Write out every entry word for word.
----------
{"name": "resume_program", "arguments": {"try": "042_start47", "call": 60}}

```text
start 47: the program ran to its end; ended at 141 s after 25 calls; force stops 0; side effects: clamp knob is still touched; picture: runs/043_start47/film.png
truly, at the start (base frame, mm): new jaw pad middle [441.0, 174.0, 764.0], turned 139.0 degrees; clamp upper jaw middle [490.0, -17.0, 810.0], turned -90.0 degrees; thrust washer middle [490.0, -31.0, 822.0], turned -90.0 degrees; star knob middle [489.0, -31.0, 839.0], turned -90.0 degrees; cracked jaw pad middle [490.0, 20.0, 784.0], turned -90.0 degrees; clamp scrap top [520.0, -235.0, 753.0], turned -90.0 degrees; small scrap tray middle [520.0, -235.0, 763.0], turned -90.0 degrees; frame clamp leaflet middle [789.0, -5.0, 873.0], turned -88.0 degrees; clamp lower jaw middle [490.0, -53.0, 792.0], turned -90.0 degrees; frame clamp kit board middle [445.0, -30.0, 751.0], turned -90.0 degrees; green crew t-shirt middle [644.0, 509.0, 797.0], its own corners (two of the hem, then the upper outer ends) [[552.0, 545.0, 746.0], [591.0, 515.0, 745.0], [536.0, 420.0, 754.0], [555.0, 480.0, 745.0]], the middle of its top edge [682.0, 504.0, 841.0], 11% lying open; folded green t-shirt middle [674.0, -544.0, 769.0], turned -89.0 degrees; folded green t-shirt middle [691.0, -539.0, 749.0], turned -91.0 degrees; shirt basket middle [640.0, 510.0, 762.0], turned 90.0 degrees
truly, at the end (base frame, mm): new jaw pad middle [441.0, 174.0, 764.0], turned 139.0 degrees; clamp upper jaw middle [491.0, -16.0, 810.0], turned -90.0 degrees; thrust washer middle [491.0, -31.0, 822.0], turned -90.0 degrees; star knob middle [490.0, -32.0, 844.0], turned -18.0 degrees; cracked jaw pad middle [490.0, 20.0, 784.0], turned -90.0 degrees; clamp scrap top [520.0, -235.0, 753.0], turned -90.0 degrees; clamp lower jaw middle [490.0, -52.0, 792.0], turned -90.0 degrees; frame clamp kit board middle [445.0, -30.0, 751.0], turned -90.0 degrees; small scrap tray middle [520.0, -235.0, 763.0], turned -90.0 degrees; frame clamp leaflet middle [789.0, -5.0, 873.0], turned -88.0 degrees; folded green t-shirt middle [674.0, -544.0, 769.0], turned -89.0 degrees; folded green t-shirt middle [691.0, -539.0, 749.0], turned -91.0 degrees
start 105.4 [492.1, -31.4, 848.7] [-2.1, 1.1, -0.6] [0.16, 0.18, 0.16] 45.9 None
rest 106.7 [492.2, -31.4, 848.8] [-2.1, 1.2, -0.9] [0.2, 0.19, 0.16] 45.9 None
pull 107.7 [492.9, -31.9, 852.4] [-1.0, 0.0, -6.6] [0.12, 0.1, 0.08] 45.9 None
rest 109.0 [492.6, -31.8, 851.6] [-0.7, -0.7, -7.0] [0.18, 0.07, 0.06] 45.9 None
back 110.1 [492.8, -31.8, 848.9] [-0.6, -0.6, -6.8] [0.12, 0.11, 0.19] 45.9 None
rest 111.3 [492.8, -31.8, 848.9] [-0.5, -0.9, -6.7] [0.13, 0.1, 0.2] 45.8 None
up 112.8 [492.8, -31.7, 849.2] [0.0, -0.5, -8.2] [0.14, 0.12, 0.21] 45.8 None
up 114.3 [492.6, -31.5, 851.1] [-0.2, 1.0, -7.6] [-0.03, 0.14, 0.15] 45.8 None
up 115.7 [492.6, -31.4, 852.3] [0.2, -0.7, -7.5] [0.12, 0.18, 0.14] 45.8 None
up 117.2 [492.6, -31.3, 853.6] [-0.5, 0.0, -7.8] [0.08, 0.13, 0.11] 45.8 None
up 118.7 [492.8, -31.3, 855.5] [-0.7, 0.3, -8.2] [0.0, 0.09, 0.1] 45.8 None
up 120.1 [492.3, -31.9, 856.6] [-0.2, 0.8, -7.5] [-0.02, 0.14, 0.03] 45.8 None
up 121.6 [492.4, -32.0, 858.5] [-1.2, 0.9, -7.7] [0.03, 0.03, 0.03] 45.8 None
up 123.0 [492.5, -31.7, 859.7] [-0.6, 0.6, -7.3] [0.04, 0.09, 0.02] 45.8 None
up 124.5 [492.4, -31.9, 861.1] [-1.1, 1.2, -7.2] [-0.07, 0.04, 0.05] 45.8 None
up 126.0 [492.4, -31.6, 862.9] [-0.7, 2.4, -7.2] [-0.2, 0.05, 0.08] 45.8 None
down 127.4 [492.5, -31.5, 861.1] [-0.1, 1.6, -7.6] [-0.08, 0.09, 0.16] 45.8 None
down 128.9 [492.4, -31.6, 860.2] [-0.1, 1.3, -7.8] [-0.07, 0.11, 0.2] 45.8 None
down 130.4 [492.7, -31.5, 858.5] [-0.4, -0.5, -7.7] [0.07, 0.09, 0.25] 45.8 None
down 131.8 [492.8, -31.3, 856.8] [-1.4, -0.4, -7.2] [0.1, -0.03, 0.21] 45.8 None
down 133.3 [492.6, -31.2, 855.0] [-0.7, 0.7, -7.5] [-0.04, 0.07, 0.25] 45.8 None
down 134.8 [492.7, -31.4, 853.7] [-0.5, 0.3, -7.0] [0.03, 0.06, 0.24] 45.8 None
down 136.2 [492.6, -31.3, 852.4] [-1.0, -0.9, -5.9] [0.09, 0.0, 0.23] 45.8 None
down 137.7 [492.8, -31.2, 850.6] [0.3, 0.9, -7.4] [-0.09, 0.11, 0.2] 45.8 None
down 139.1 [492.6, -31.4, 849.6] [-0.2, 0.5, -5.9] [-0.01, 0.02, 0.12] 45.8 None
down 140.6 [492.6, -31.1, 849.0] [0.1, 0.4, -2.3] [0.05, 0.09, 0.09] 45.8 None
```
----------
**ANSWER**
{"name": "resume_program", "arguments": {"try": "042_start47", "call": 60}}

```text
start 47: the program ran to its end; ended at 141 s after 25 calls; force stops 0; side effects: clamp knob is still touched; picture: runs/043_start47/film.png
truly, at the start (base frame, mm): new jaw pad middle [441.0, 174.0, 764.0], turned 139.0 degrees; clamp upper jaw middle [490.0, -17.0, 810.0], turned -90.0 degrees; thrust washer middle [490.0, -31.0, 822.0], turned -90.0 degrees; star knob middle [489.0, -31.0, 839.0], turned -90.0 degrees; cracked jaw pad middle [490.0, 20.0, 784.0], turned -90.0 degrees; clamp scrap top [520.0, -235.0, 753.0], turned -90.0 degrees; small scrap tray middle [520.0, -235.0, 763.0], turned -90.0 degrees; frame clamp leaflet middle [789.0, -5.0, 873.0], turned -88.0 degrees; clamp lower jaw middle [490.0, -53.0, 792.0], turned -90.0 degrees; frame clamp kit board middle [445.0, -30.0, 751.0], turned -90.0 degrees; green crew t-shirt middle [644.0, 509.0, 797.0], its own corners (two of the hem, then the upper outer ends) [[552.0, 545.0, 746.0], [591.0, 515.0, 745.0], [536.0, 420.0, 754.0], [555.0, 480.0, 745.0]], the middle of its top edge [682.0, 504.0, 841.0], 11% lying open; folded green t-shirt middle [674.0, -544.0, 769.0], turned -89.0 degrees; folded green t-shirt middle [691.0, -539.0, 749.0], turned -91.0 degrees; shirt basket middle [640.0, 510.0, 762.0], turned 90.0 degrees
truly, at the end (base frame, mm): new jaw pad middle [441.0, 174.0, 764.0], turned 139.0 degrees; clamp upper jaw middle [491.0, -16.0, 810.0], turned -90.0 degrees; thrust washer middle [491.0, -31.0, 822.0], turned -90.0 degrees; star knob middle [490.0, -32.0, 844.0], turned -18.0 degrees; cracked jaw pad middle [490.0, 20.0, 784.0], turned -90.0 degrees; clamp scrap top [520.0, -235.0, 753.0], turned -90.0 degrees; clamp lower jaw middle [490.0, -52.0, 792.0], turned -90.0 degrees; frame clamp kit board middle [445.0, -30.0, 751.0], turned -90.0 degrees; small scrap tray middle [520.0, -235.0, 763.0], turned -90.0 degrees; frame clamp leaflet middle [789.0, -5.0, 873.0], turned -88.0 degrees; folded green t-shirt middle [674.0, -544.0, 769.0], turned -89.0 degrees; folded green t-shirt middle [691.0, -539.0, 749.0], turned -91.0 degrees
start 105.4 [492.1, -31.4, 848.7] [-2.1, 1.1, -0.6] [0.16, 0.18, 0.16] 45.9 None
rest 106.7 [492.2, -31.4, 848.8] [-2.1, 1.2, -0.9] [0.2, 0.19, 0.16] 45.9 None
pull 107.7 [492.9, -31.9, 852.4] [-1.0, 0.0, -6.6] [0.12, 0.1, 0.08] 45.9 None
rest 109.0 [492.6, -31.8, 851.6] [-0.7, -0.7, -7.0] [0.18, 0.07, 0.06] 45.9 None
back 110.1 [492.8, -31.8, 848.9] [-0.6, -0.6, -6.8] [0.12, 0.11, 0.19] 45.9 None
rest 111.3 [492.8, -31.8, 848.9] [-0.5, -0.9, -6.7] [0.13, 0.1, 0.2] 45.8 None
up 112.8 [492.8, -31.7, 849.2] [0.0, -0.5, -8.2] [0.14, 0.12, 0.21] 45.8 None
up 114.3 [492.6, -31.5, 851.1] [-0.2, 1.0, -7.6] [-0.03, 0.14, 0.15] 45.8 None
up 115.7 [492.6, -31.4, 852.3] [0.2, -0.7, -7.5] [0.12, 0.18, 0.14] 45.8 None
up 117.2 [492.6, -31.3, 853.6] [-0.5, 0.0, -7.8] [0.08, 0.13, 0.11] 45.8 None
up 118.7 [492.8, -31.3, 855.5] [-0.7, 0.3, -8.2] [0.0, 0.09, 0.1] 45.8 None
up 120.1 [492.3, -31.9, 856.6] [-0.2, 0.8, -7.5] [-0.02, 0.14, 0.03] 45.8 None
up 121.6 [492.4, -32.0, 858.5] [-1.2, 0.9, -7.7] [0.03, 0.03, 0.03] 45.8 None
up 123.0 [492.5, -31.7, 859.7] [-0.6, 0.6, -7.3] [0.04, 0.09, 0.02] 45.8 None
up 124.5 [492.4, -31.9, 861.1] [-1.1, 1.2, -7.2] [-0.07, 0.04, 0.05] 45.8 None
up 126.0 [492.4, -31.6, 862.9] [-0.7, 2.4, -7.2] [-0.2, 0.05, 0.08] 45.8 None
down 127.4 [492.5, -31.5, 861.1] [-0.1, 1.6, -7.6] [-0.08, 0.09, 0.16] 45.8 None
down 128.9 [492.4, -31.6, 860.2] [-0.1, 1.3, -7.8] [-0.07, 0.11, 0.2] 45.8 None
down 130.4 [492.7, -31.5, 858.5] [-0.4, -0.5, -7.7] [0.07, 0.09, 0.25] 45.8 None
down 131.8 [492.8, -31.3, 856.8] [-1.4, -0.4, -7.2] [0.1, -0.03, 0.21] 45.8 None
down 133.3 [492.6, -31.2, 855.0] [-0.7, 0.7, -7.5] [-0.04, 0.07, 0.25] 45.8 None
down 134.8 [492.7, -31.4, 853.7] [-0.5, 0.3, -7.0] [0.03, 0.06, 0.24] 45.8 None
down 136.2 [492.6, -31.3, 852.4] [-1.0, -0.9, -5.9] [0.09, 0.0, 0.23] 45.8 None
down 137.7 [492.8, -31.2, 850.6] [0.3, 0.9, -7.4] [-0.09, 0.11, 0.2] 45.8 None
down 139.1 [492.6, -31.4, 849.6] [-0.2, 0.5, -5.9] [-0.01, 0.02, 0.12] 45.8 None
down 140.6 [492.6, -31.1, 849.0] [0.1, 0.4, -2.3] [0.05, 0.09, 0.09] 45.8 None
```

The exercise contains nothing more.